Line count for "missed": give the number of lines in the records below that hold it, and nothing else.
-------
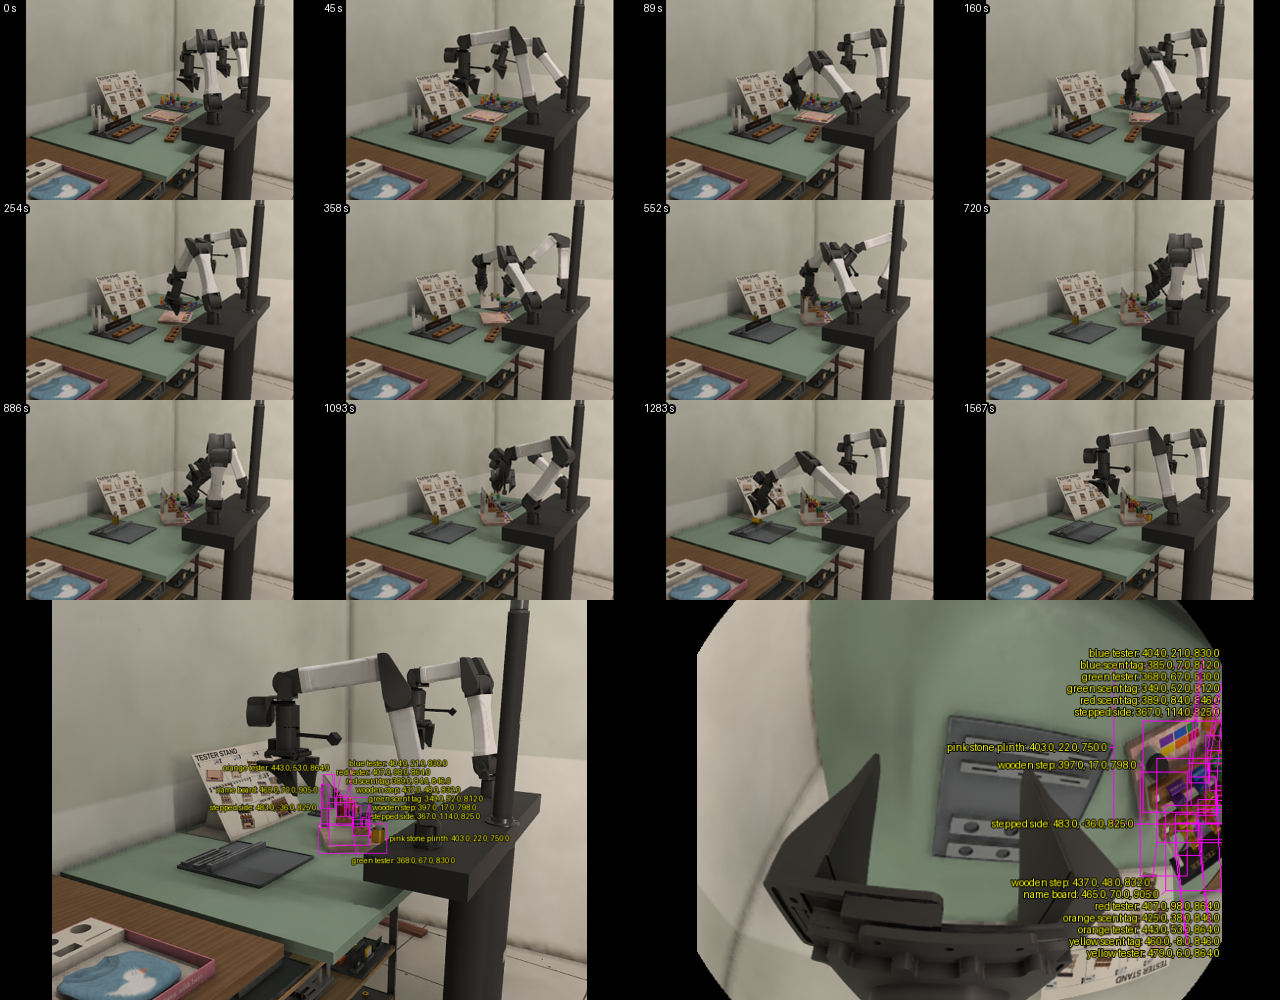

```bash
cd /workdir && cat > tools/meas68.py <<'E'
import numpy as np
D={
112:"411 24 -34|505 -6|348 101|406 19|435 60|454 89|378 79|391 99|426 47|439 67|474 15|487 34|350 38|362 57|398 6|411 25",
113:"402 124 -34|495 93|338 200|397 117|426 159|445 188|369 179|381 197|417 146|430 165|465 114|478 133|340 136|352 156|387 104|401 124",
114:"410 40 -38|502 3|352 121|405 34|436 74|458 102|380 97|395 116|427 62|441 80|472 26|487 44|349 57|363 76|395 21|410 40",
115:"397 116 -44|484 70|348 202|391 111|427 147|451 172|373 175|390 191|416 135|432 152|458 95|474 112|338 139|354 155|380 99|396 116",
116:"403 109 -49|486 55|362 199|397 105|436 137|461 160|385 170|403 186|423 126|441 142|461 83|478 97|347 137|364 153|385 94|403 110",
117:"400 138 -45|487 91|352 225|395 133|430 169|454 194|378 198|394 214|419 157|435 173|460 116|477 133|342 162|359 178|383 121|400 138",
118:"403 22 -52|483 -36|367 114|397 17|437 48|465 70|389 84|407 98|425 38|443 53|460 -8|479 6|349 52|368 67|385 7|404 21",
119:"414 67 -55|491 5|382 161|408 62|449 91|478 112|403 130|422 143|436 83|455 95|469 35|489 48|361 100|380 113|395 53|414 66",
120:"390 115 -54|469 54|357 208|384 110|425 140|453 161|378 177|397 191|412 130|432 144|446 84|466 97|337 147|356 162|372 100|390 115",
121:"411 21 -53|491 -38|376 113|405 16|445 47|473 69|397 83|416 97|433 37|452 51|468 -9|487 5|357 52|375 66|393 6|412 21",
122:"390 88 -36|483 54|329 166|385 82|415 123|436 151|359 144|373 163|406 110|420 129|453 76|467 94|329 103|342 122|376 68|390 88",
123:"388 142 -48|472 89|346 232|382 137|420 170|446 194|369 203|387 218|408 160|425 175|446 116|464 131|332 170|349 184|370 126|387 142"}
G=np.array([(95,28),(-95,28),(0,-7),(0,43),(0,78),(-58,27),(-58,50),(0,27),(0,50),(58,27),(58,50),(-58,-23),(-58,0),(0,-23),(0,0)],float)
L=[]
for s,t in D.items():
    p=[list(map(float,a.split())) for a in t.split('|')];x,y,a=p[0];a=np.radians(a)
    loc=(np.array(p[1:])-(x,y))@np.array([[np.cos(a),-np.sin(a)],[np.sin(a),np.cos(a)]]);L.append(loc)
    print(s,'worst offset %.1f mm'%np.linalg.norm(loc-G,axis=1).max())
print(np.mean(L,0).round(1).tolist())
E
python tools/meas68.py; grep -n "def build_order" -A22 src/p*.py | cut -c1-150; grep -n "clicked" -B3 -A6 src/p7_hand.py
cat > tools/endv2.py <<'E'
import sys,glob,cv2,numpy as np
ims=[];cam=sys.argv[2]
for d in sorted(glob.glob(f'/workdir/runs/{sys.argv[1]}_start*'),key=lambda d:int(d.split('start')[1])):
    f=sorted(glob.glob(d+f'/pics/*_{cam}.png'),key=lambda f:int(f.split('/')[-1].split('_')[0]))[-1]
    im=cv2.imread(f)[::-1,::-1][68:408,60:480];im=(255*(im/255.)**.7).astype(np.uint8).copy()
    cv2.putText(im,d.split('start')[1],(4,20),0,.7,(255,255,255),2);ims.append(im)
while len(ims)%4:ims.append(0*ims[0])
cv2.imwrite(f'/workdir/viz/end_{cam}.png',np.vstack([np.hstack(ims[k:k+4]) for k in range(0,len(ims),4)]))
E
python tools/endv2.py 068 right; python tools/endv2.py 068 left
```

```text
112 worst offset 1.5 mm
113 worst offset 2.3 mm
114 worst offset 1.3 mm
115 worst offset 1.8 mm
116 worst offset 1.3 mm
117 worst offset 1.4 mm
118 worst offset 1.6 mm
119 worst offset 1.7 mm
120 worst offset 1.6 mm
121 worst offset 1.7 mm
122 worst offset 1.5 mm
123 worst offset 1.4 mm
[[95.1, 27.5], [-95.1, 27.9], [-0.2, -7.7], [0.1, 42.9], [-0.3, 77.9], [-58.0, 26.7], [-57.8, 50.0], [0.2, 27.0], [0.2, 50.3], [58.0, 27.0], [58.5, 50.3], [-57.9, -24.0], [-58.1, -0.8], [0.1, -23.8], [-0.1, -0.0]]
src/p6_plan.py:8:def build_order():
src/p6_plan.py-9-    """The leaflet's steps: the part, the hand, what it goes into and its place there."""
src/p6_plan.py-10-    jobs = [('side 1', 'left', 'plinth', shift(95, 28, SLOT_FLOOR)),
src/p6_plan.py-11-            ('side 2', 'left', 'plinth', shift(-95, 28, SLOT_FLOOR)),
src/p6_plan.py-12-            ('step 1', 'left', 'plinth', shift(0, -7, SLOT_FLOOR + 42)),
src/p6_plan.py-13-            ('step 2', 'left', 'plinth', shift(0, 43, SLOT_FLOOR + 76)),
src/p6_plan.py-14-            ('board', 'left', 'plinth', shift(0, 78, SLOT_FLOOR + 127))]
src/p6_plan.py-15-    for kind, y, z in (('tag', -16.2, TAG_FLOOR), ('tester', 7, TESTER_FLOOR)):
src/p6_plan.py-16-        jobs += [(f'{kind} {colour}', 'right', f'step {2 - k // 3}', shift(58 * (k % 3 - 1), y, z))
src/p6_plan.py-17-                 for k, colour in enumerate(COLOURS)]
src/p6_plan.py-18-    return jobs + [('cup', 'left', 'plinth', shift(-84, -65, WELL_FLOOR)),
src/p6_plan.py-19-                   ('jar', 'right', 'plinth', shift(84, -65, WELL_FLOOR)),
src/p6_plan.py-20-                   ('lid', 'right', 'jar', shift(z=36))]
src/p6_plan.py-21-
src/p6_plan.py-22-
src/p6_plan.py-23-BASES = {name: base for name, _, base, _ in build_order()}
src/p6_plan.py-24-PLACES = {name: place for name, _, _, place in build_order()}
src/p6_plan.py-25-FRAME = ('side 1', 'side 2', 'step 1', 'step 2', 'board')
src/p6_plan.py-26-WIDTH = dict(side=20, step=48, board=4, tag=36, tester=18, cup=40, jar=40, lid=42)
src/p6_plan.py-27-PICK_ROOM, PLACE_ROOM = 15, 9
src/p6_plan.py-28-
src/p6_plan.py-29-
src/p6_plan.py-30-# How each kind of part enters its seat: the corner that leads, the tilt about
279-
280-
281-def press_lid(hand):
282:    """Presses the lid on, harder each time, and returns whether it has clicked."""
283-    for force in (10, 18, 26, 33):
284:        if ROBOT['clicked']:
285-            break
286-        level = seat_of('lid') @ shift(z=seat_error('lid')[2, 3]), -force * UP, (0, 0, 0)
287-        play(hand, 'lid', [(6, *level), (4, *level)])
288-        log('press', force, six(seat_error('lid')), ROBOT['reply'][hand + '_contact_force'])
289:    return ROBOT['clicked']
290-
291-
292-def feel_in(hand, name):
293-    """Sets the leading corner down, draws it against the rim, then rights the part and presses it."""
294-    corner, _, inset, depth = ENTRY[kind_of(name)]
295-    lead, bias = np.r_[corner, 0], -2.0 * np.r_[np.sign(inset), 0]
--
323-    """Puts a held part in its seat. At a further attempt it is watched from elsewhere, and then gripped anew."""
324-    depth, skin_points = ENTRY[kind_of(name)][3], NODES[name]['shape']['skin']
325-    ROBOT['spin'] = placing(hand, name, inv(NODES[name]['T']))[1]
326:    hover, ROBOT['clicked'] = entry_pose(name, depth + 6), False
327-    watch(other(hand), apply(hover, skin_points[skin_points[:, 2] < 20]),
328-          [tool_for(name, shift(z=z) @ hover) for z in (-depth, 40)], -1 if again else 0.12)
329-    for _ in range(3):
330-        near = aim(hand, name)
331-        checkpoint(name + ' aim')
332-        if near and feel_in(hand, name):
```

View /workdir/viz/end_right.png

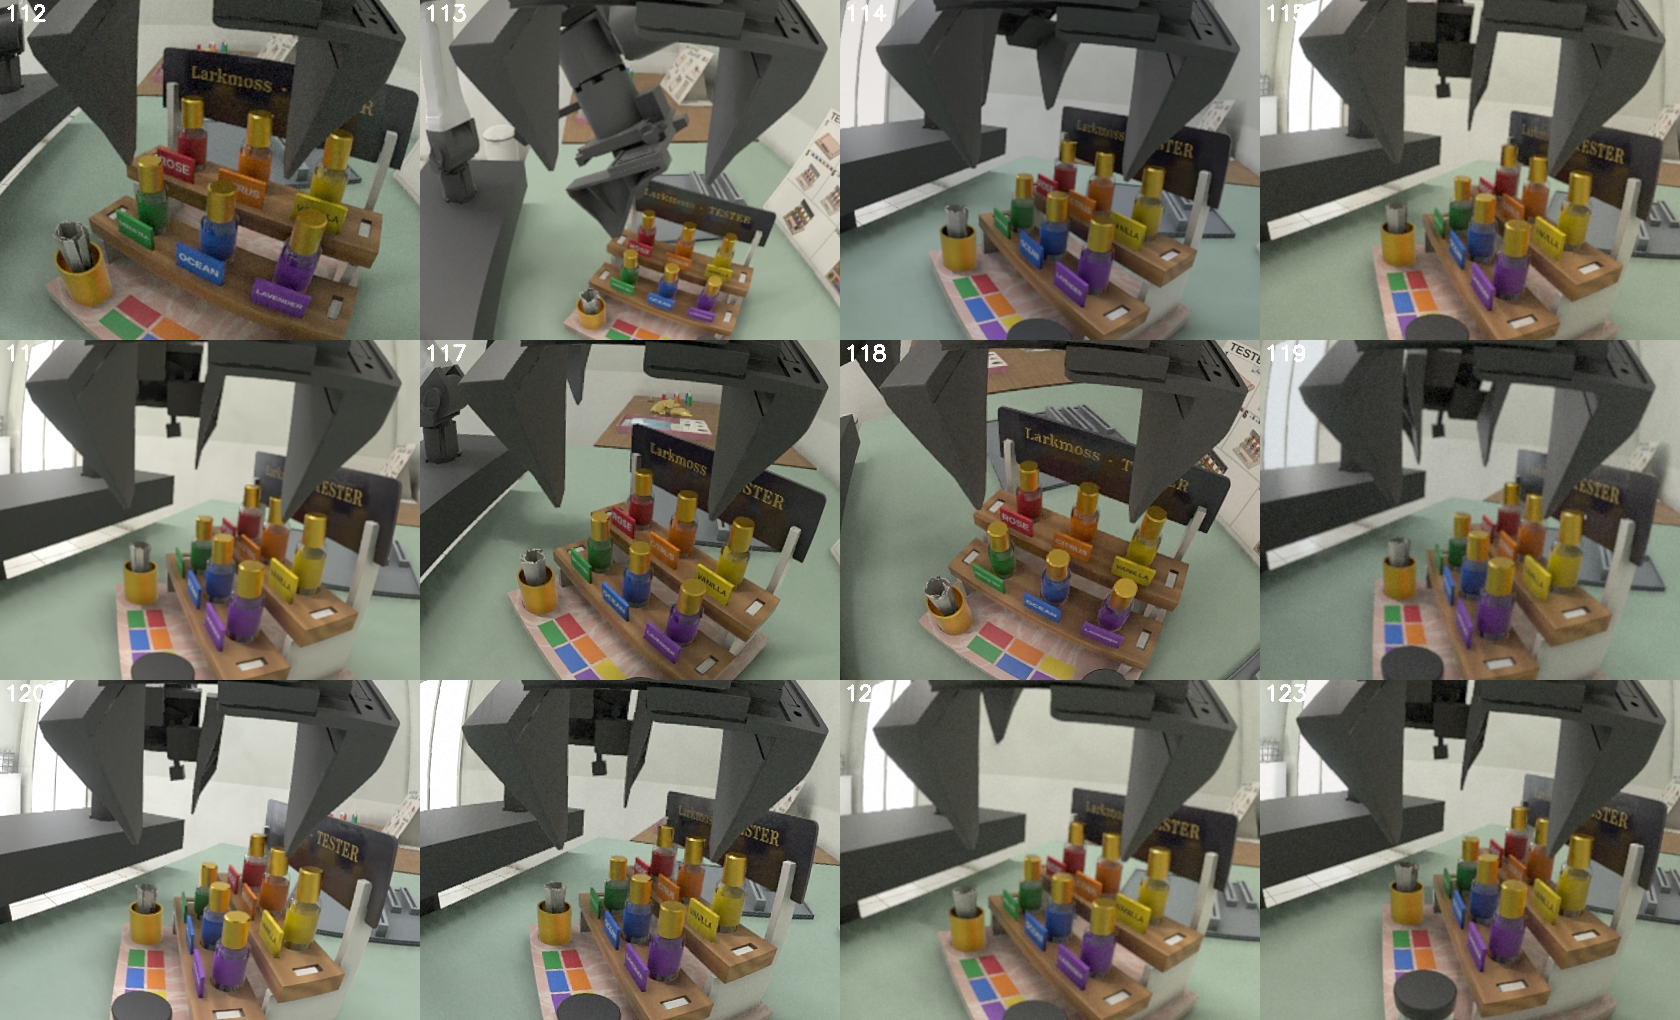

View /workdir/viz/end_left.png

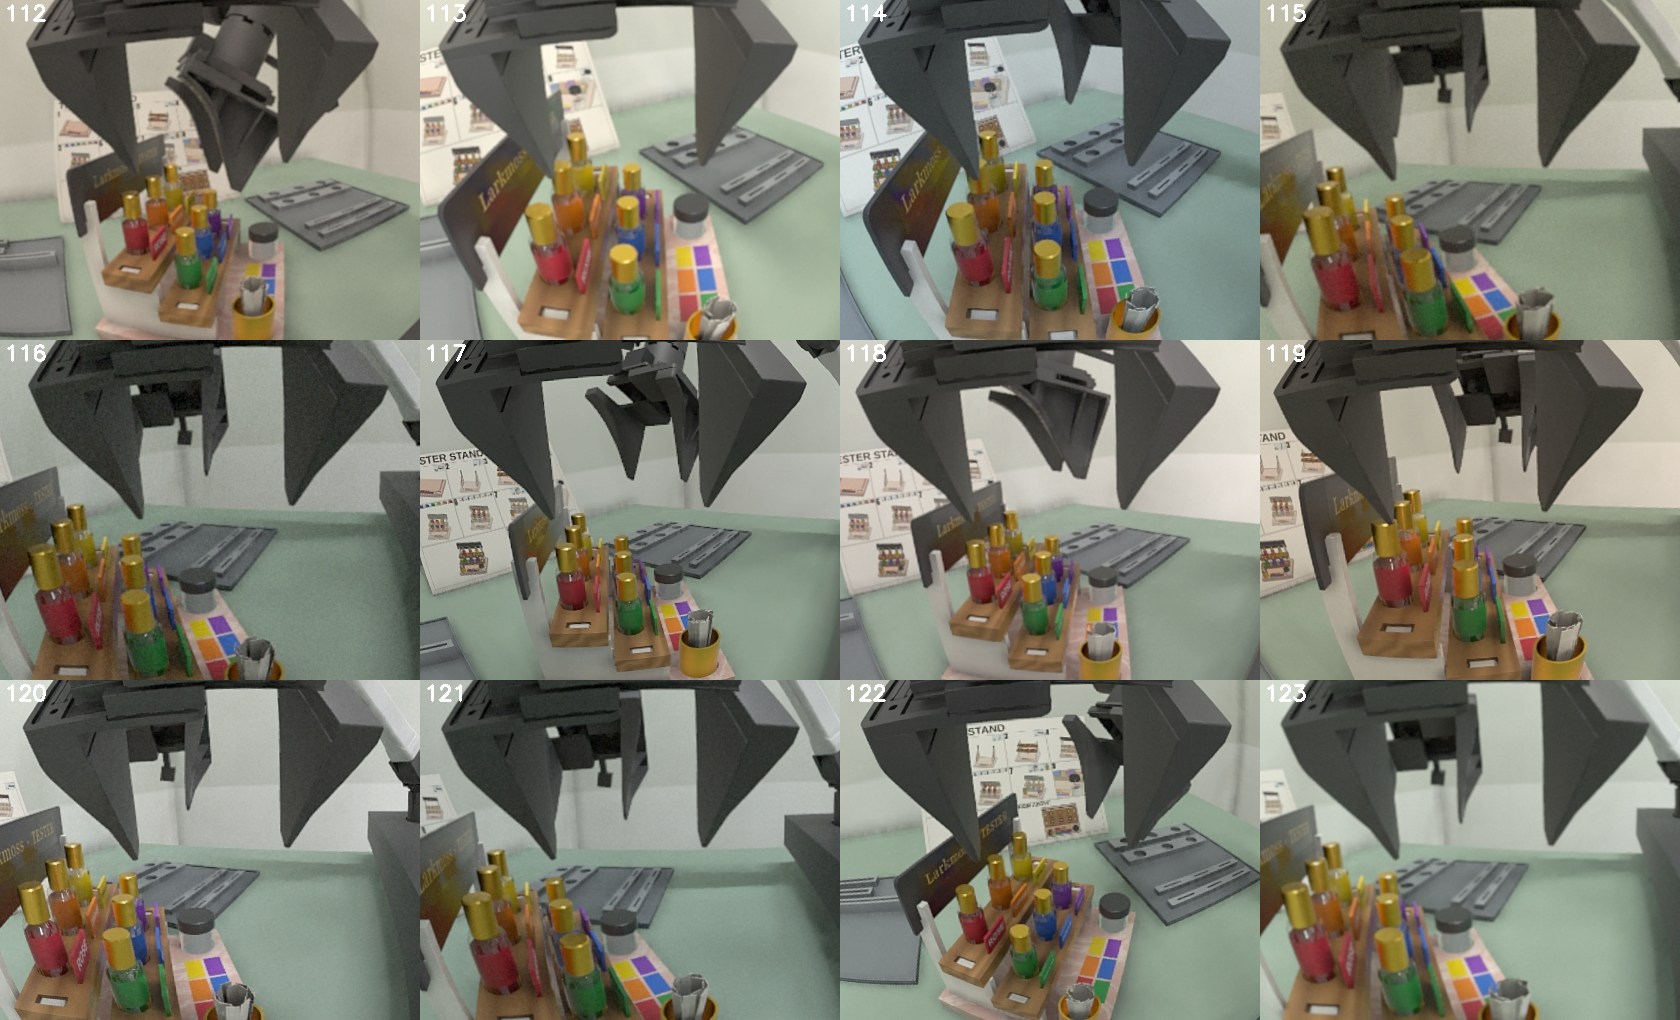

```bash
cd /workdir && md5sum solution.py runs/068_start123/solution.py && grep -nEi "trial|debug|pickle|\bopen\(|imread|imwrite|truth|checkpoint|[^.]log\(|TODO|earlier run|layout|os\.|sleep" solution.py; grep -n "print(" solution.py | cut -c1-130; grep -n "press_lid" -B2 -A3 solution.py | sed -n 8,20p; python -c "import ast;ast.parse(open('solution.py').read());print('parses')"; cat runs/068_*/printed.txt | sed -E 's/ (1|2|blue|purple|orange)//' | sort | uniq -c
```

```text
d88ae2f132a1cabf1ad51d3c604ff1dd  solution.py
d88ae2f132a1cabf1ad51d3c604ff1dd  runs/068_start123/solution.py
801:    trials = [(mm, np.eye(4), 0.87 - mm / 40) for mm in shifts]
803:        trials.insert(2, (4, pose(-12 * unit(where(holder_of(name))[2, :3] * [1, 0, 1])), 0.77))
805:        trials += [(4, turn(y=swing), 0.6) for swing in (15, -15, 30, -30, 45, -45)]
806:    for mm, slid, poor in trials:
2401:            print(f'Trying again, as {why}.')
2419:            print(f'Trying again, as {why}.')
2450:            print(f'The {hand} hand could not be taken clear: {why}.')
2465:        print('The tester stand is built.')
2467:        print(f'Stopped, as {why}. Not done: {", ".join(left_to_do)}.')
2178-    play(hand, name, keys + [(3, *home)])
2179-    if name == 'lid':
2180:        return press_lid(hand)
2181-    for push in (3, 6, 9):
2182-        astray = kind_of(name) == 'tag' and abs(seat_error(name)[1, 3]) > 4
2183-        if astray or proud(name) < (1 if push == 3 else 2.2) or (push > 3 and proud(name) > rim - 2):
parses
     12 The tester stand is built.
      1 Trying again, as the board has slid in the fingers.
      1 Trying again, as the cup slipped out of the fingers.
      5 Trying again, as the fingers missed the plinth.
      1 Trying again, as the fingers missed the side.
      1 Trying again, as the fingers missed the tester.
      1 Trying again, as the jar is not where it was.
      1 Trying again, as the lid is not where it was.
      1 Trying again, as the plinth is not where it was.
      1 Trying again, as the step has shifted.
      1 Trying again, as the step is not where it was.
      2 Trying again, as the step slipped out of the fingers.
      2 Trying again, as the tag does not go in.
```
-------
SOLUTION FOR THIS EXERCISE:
3